Unnerving to those Internet gambling operators in Costa Rica who worry about persecution that has taken place in the States over recent years?  Hardly.

Said one operator commenting on the Gambling911.com website: “(The) Marines landing here will have no effect on gaming and if anything only make this a better place to operate if they can reduce the drug cartels and other rampant crime in the country - every shop here is 100% legal by Costa Rican laws and they are not about to let a foreign country send in troups because us pow backwad spanishes just don't know what to do about it.”
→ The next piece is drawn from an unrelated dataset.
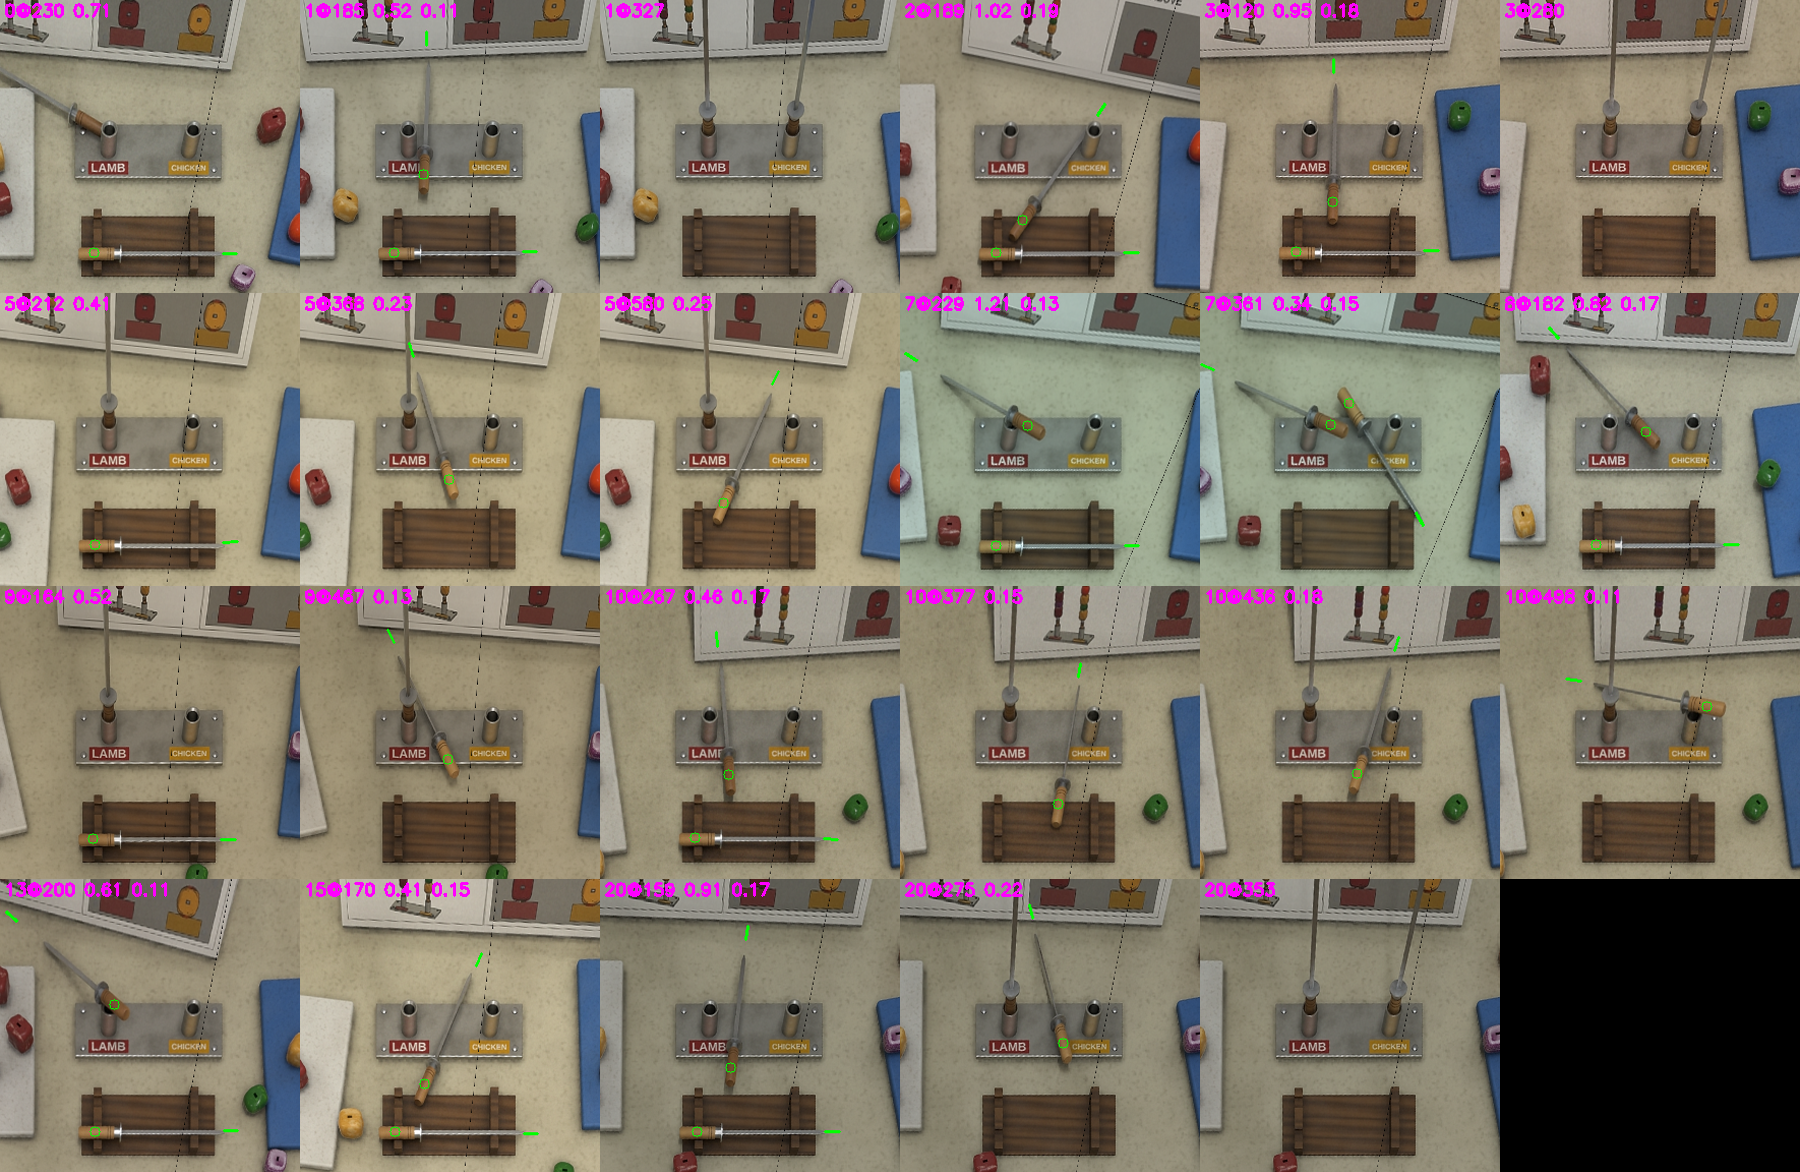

In fact, the primary objective of the U.S. military presence in Costa Rica, a country that does not have a military of its own, is to deter drug trafficking and the violence that often comes with it.  Costa Rica fears becoming the next Mexico.  Speak to any operator and they will confirm how crime has increased dramatically in recent years.  Well off U.S. ex pats routinely make for the best targets.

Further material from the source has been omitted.